- Occupations: Journalist Author
- Website: www.davidpaulkuhn.com

= David Paul Kuhn =

American writer

David Paul Kuhn is an American author, journalist and political analyst. His book, The Hardhat Riot: Nixon, New York City, and the Dawn of the White Working-Class Revolution, was recognized by The New York Times as one of the "100 Notable Books of 2020." In 2025, the book was turned into a PBS documentary, titled Hard Hat Riot.

==Career==
Early in his career, Kuhn reported on the United States for the Tokyo-based Yomiuri Shimbun. During this period, Kuhn covered issues including anthrax, North Korean nuclear negotiations, and the September 11th attacks. He wrote about his experience at the Twin Towers, on September 11, 2001, in the book At Ground Zero.

Since his first book in 2007, Kuhn has examined the Democratic Party's declining working-class support, particularly among white voters, and the male side of the gender gap in American politics. On June 26, 2020, former Senator Jim Webb wrote in The Wall Street Journal that Kuhn is an "unacknowledged prophet" because "over the past 15 years few writers have covered this realignment" of "white working people" from the Democratic Party to the GOP with "the consistency of David Paul Kuhn, whose warnings about the reasons white working people were moving away from the Democrats were largely dismissed by the news media and party elites."

Kuhn has analyzed American politics for networks including BBC, Fox News Channel, and CNN. Kuhn has served as the chief political writer for CBS, a senior political writer for Politico, and as chief political correspondent for RealClearPolitics. In 2009, he wrote his first piece for the Wall Street Journal on the subject of gender differences during economic disruption and the political repercussions. Kuhn first wrote for The New York Times in 2016, and continues to write for them.

On September 30, 2025, American Experience on PBS aired a documentary titled Hard Hat Riot adapted from Kuhn's 2020 book of the same name. Kuhn also co-produced and appeared in the documentary. According to The Boston Globe, the documentary is about “a hinge point in American politics, a major turn in what became the working class decades-long shift toward the Republican Party."

==Books==
Kuhn's first book, The Neglected Voter: White Men and the Democratic Dilemma, was published in 2007 and received positive reviews.

Kuhn's second book, the political novel What Makes It Worthy, was published in 2015.
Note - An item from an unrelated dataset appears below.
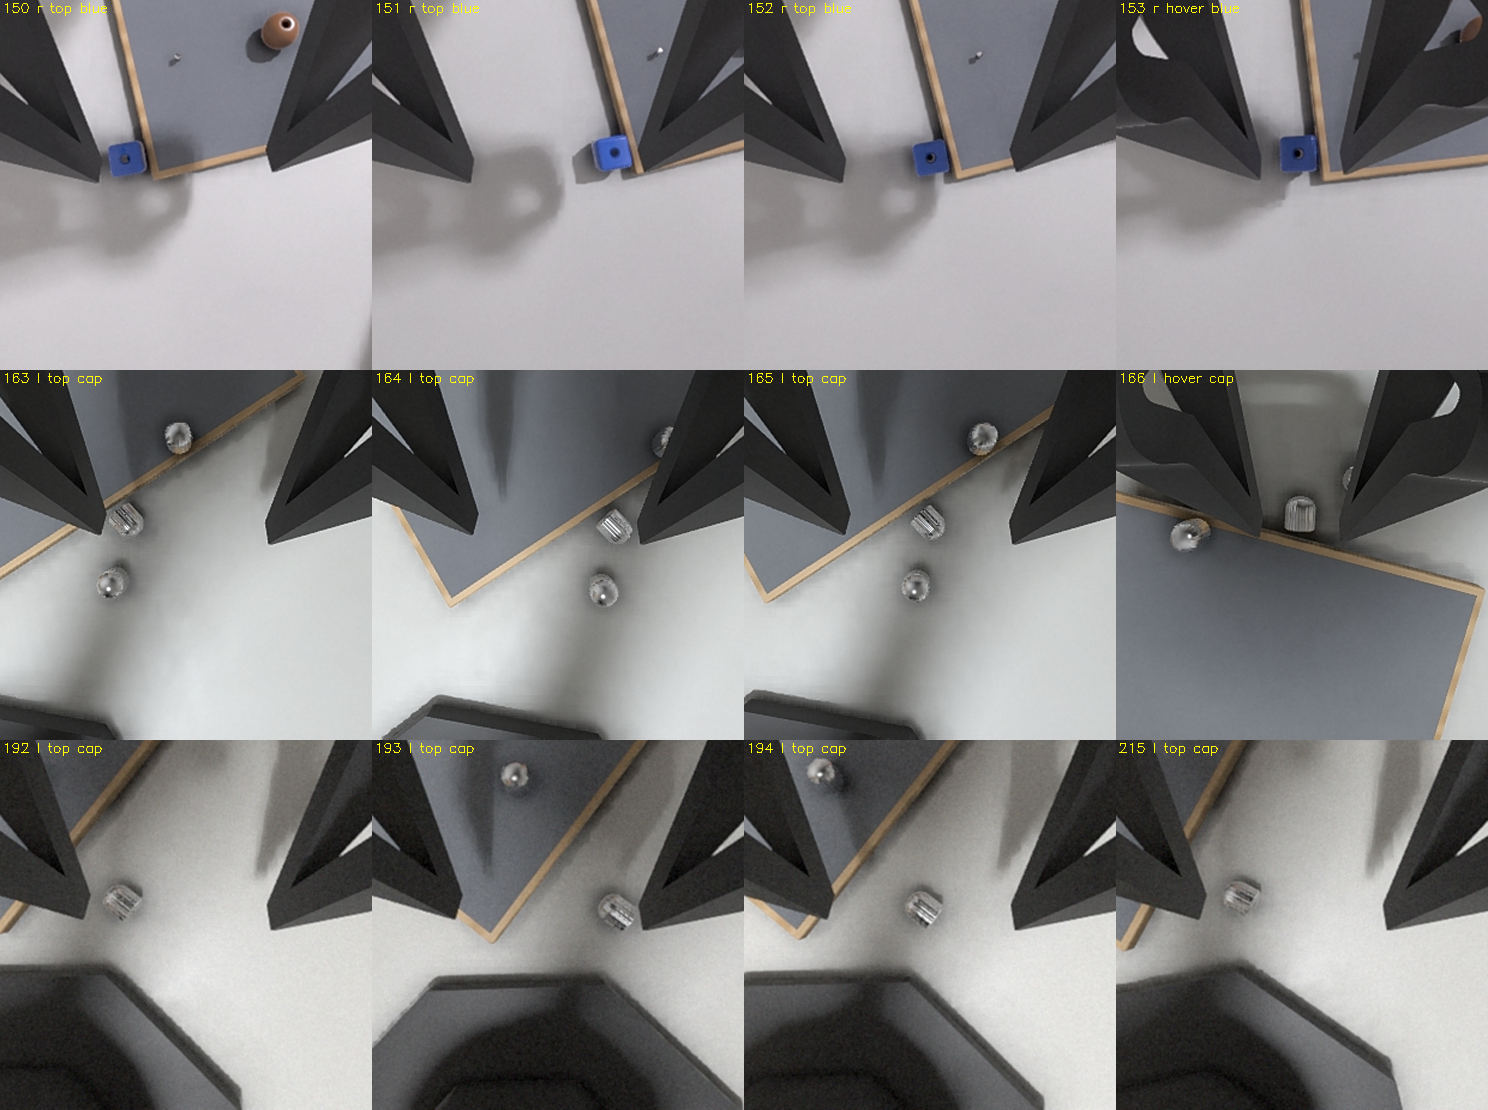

The Hardhat Riot: Nixon, New York City, and the Dawn of the White Working-Class Revolution, was published in July 2020. It was a New York Times Book Review Editors' Choice. The Washington Post book review called it "engrossing, well-crafted," "deeply researched," adding that "Kuhn writes with empathy for both sides" and "concludes with a sharp analysis of how the revolt of the white working-class almost immediately reshaped American politics."The New York Times review called it a "compelling narrative." The New York Daily News reported that the book, which tells the story of the Hard Hat Riot of May 8, 1970, as well as the antecedents and aftermath, is about how a "day changed American politics, perhaps forever." The Wall Street Journal book review wrote that the book "insightfully explains why and how" the white working-class tilted "the 2016 election to Donald Trump," centered around the microcosm of a "riveting account of the May 1970 explosion of New York's blue-collar workers." Reviews in the Journal of Interdisciplinary History and the Journal of Social History offered critical assessments, including Daniel Schlozman of Johns Hopkins University who criticized the book for adhering to an "illusion" that "condescending elites" pushed out "FDR's everyman." The book was praised in reviews in the journal The Sixties and by historian Vincent Cannato. Jill Lepore of Harvard University also commended it, writing in The New Yorker that The Hardhat Riot was a "riveting book." New York magazine's "Approval Matrix" placed the book in its quadrant for "brilliant" and "highbrow." In 2021, the book was a finalist for the Gotham Book Prize.